Re: Invoice program made in Objective c/Cocoa
Re: Invoice program made in Objective c/Cocoa
- Subject: Re: Invoice program made in Objective c/Cocoa
- From: Bill Bumgarner <email@hidden>
- Date: Sun, 17 May 2009 09:20:26 -0700
On May 17, 2009, at 8:42 AM, Andreas Grosam wrote:
On May 16, 2009, at 5:09 PM, Michael Ash wrote:
On Sat, May 16, 2009 at 8:48 AM, Andreas Grosam <email@hidden
> wrote:
I really can‘t believe this. It would be a great faux-pas! Do I
really
miss
something? Is this limitation anywhere documented?
You say "limitation," the rest of the world says "design
principle."
A design "principle"? Call it how you like but a database
application does
not have this principle. The opposite is true - it is an anti
principle, or
in other words, any framework that supports any database
application shall
not be single user, single transaction context, non-transactional.
This design "principle" severely limits the number of useful
applications.
It also severely limits the design complexity and implementation
work.
I really don't understand what the problem is here.

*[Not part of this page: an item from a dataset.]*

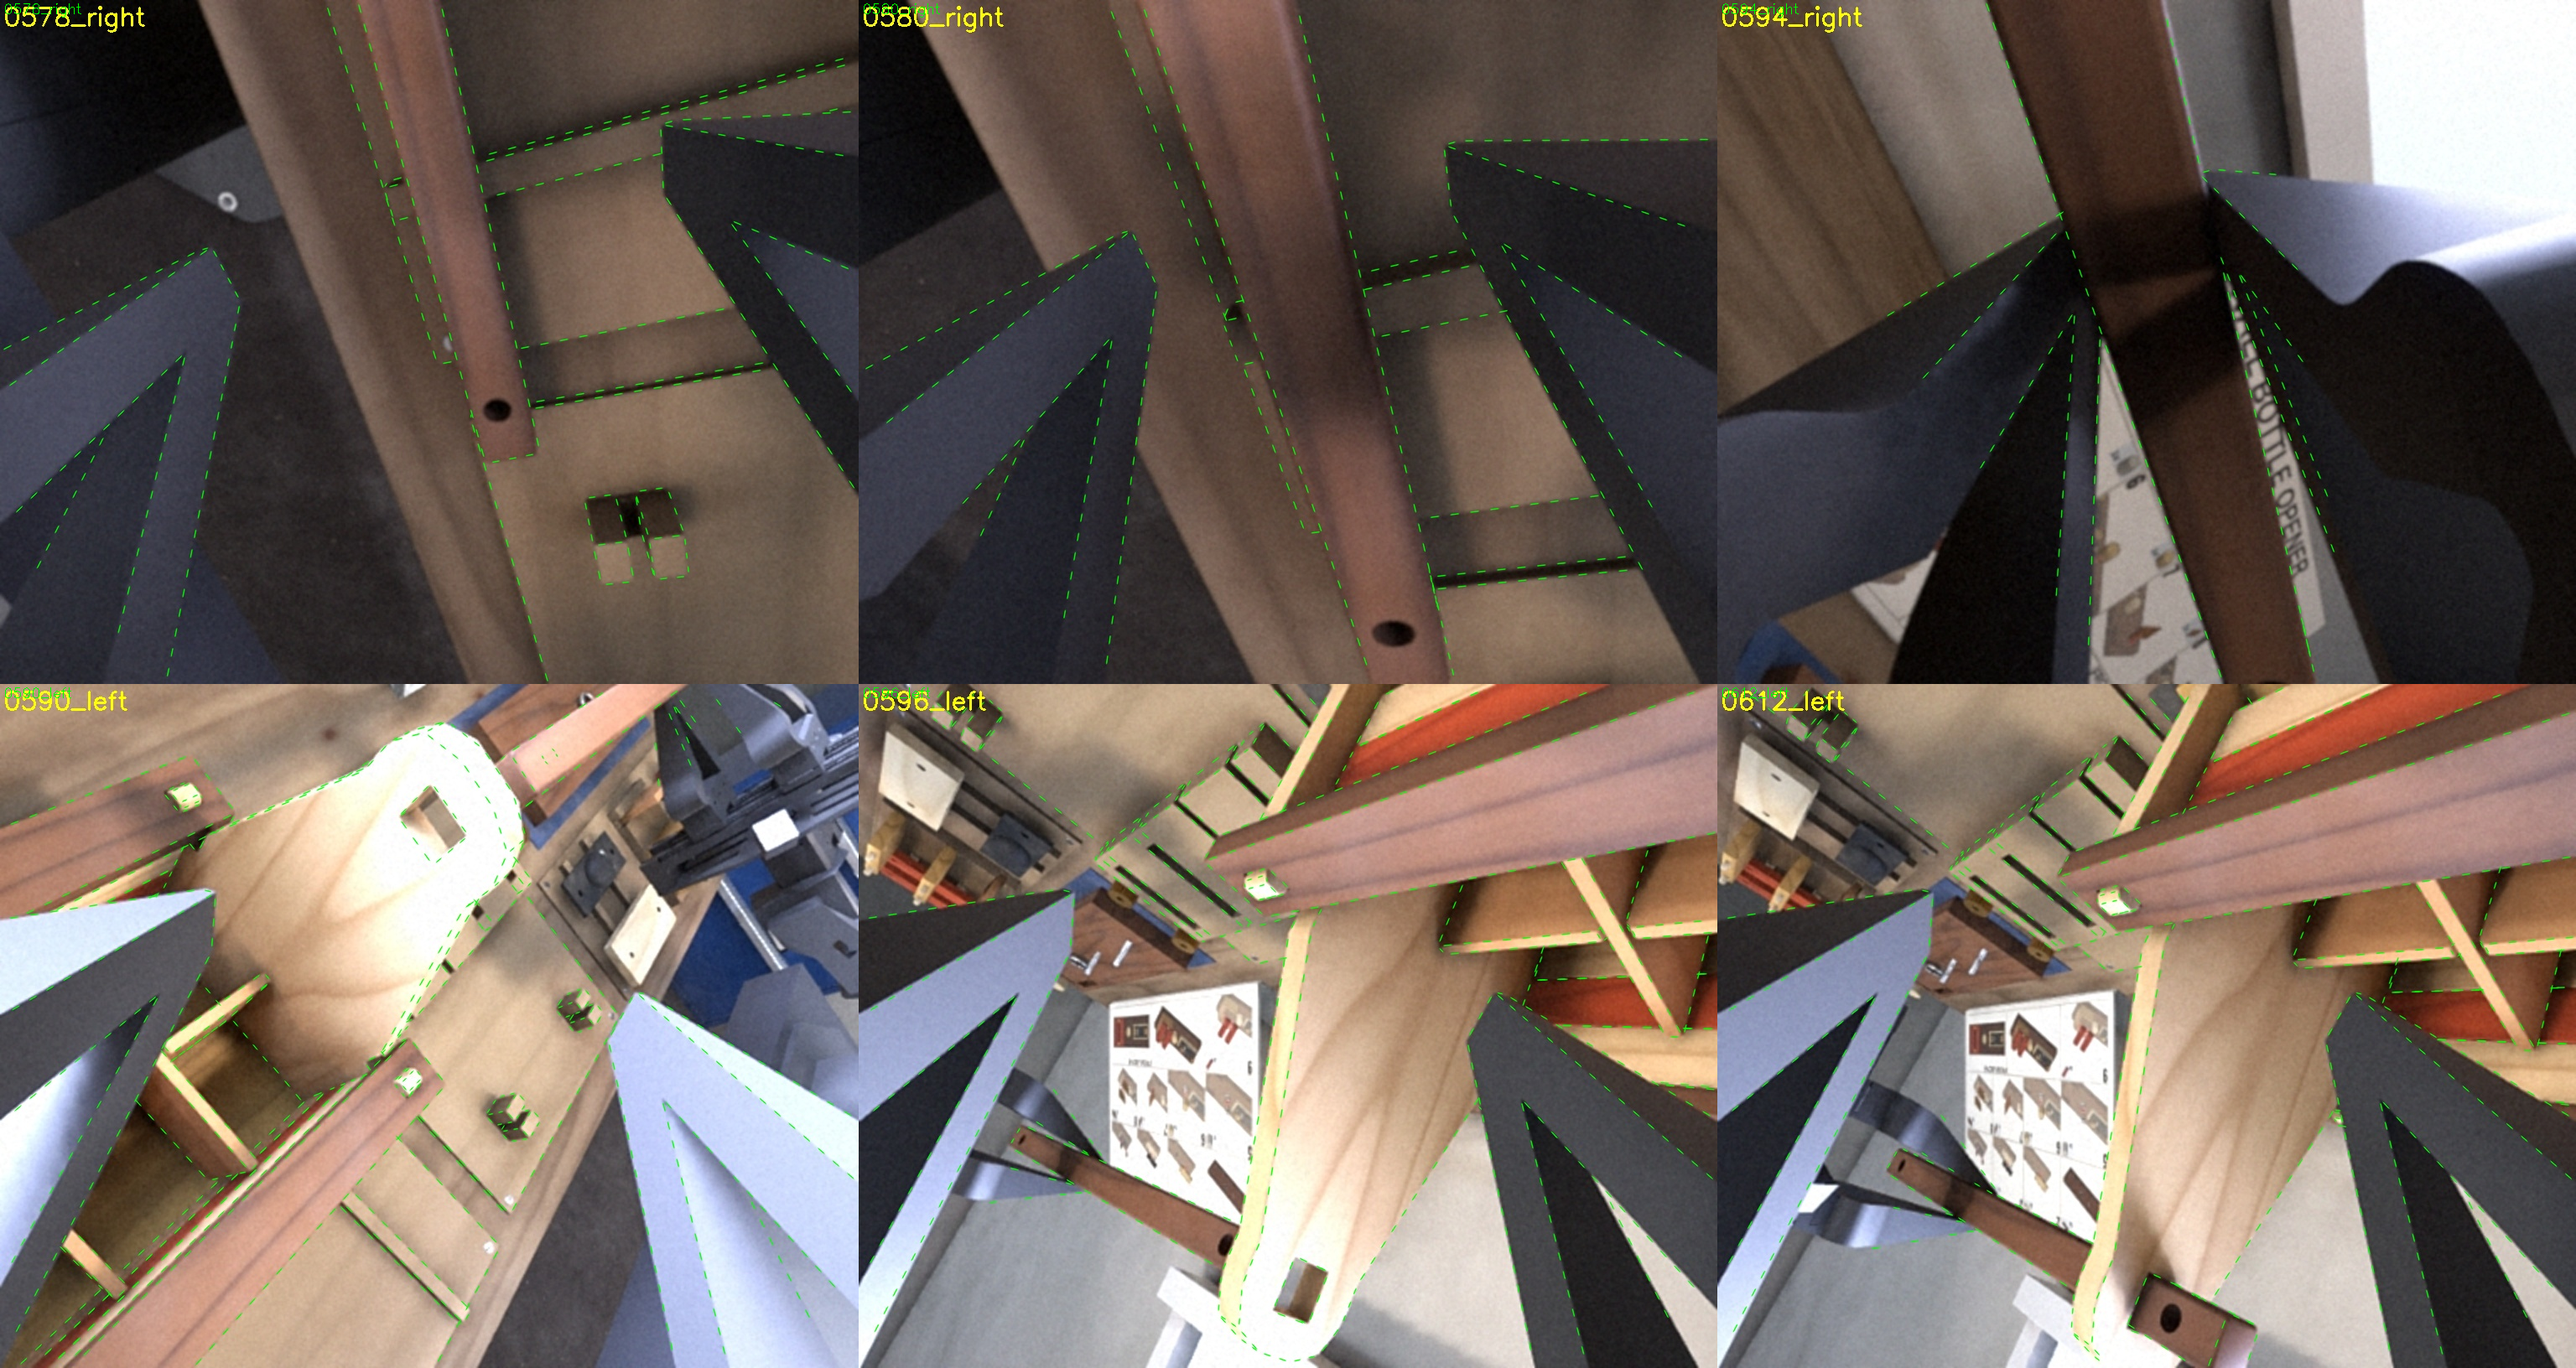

The problem here is, that although Core Data is really great to
implement your application model it appears that you cannot use Core
Data for storing your data model in multi user databases. As a
consequence, Core Data is basically inapplicable for multi user
database applications.
Exactly as it was designed to be. Core Data was not designed to be a
client/server database access layer. It was specifically designed to
solve the problem of complex object graph management within an
application, including persistency.
http://developer.apple.com/documentation/Cocoa/Conceptual/CoreData/cdProgrammingGuide.html
CoreData never
claimed to do what you want it to do. It is VERY CLEAR about what
it's
for and how it works.
No, at the first glance it is/was not very clear to me (and many
others, too) that Core Data is not and will never be for multi user
applications. What Core Data else is, and how it works is largely
unrelated to this limitation, anyway.
Actually, the Core Data Basics makes it abundantly clear that there
are no client/server features within Core Data.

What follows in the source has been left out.